Millions of Americans are living with heart failure, and new evidence shows this epidemic is especially dire for Black communities. Fresh data from the Heart Failure Society of America reveal that 6.7 million U.S. adults are grappling with this life-threatening illness, a number projected to soar to 11.4 million by 2050. The odds of developing heart failure are starkly uneven; Black adults face substantially higher risk than any other racial or ethnic group.

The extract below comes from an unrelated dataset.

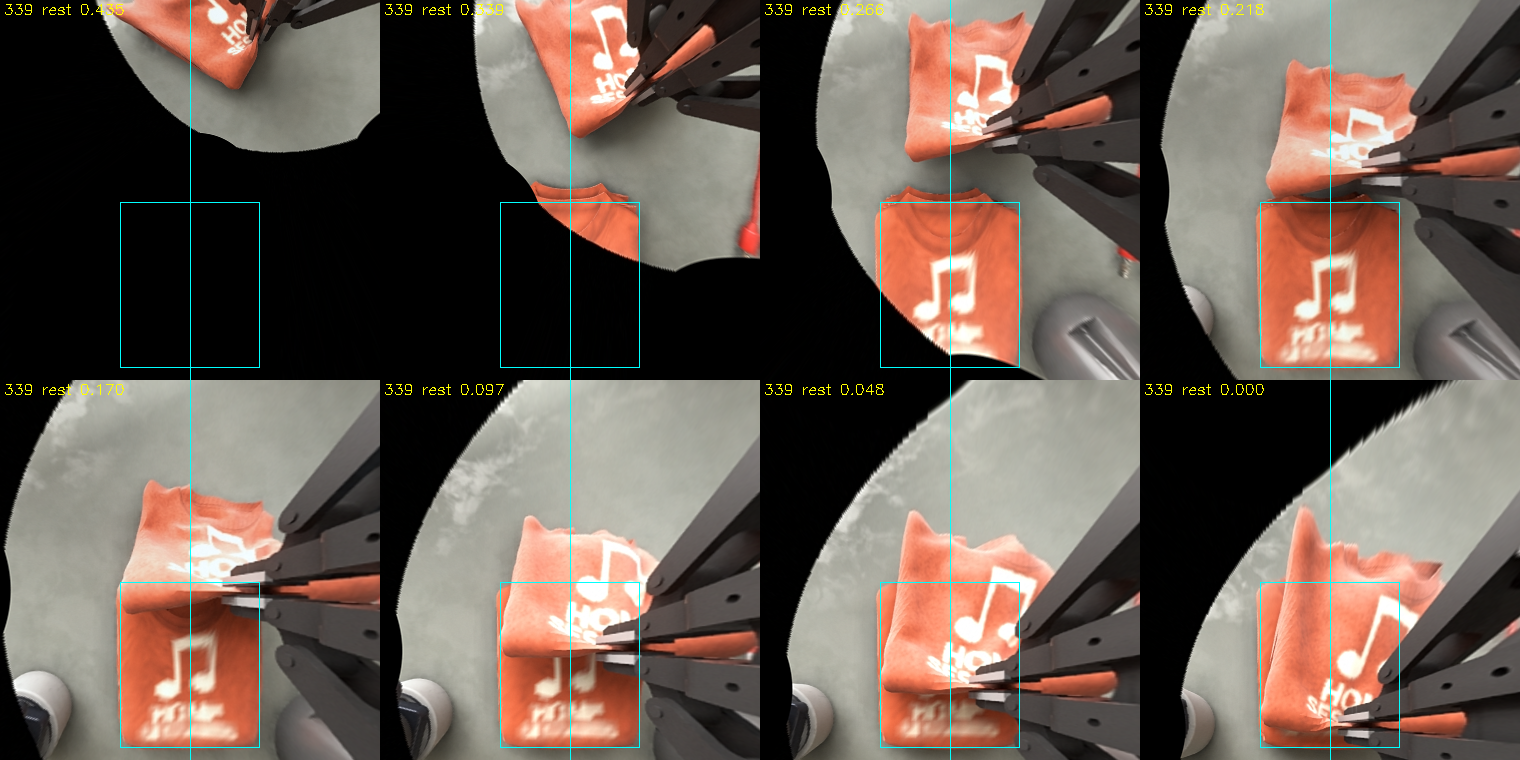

Risk factors—including obesity, diabetes, hypertension, and chronic kidney disease—are driving heart failure prevalence upward, with many patients managing multiple conditions at once. These preexisting health burdens disproportionately affect minority communities, compounding the elevated risk of heart failure and worsening outcomes. Gregg C. Fonarow, MD, chair of the HFSA writing group, underscored the urgency, noting the “surge in mortality and continued underutilization of evidence-based therapies,” which leaves many vulnerable patients without critical care.

Experts stress the need to not only improve prevention, diagnosis, and treatment, but also to better understand the systemic and structural barriers fueling these disparities. Racial gaps in care and outcome remain a “consistent” reality, the report warns, calling for clinicians to collaborate across specialties and address the underlying factors that affect minority populations most.

See: “America’s heart failure epidemic is getting worse” (September 22, 2025)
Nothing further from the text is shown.